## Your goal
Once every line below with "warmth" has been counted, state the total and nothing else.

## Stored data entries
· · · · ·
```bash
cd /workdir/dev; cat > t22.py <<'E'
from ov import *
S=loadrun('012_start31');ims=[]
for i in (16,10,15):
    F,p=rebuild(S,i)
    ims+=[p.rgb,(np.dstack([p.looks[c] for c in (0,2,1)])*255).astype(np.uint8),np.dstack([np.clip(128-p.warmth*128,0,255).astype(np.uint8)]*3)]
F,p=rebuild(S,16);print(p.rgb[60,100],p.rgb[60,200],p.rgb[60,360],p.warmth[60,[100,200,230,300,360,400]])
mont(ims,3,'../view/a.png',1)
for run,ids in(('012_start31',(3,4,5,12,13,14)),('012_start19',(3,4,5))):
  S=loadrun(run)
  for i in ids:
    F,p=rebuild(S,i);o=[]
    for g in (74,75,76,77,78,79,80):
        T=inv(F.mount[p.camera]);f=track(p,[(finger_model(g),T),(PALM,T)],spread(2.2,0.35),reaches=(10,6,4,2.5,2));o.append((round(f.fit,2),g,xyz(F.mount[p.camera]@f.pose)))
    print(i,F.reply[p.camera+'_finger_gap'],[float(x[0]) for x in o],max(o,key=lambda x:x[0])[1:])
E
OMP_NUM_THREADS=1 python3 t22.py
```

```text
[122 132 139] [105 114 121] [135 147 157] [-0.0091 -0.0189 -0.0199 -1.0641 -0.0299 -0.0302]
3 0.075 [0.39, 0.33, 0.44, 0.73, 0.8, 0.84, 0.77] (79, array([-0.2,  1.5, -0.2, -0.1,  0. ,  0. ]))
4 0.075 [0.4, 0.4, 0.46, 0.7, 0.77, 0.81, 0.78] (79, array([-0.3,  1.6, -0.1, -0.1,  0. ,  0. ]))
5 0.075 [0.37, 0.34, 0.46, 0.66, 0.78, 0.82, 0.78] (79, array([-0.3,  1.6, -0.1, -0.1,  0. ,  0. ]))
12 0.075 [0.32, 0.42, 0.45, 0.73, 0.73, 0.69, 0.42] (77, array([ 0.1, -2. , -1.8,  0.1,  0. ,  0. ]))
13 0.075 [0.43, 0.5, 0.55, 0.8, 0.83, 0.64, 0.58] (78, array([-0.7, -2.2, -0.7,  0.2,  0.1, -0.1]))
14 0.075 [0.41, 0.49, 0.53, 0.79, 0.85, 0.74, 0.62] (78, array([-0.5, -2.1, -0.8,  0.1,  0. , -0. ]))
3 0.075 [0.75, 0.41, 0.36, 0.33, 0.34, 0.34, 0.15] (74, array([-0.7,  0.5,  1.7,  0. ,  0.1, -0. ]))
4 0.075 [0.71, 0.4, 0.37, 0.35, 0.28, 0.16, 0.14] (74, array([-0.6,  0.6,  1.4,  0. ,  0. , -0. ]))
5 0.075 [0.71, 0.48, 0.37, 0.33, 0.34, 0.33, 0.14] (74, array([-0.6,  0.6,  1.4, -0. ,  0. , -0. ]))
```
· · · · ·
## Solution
2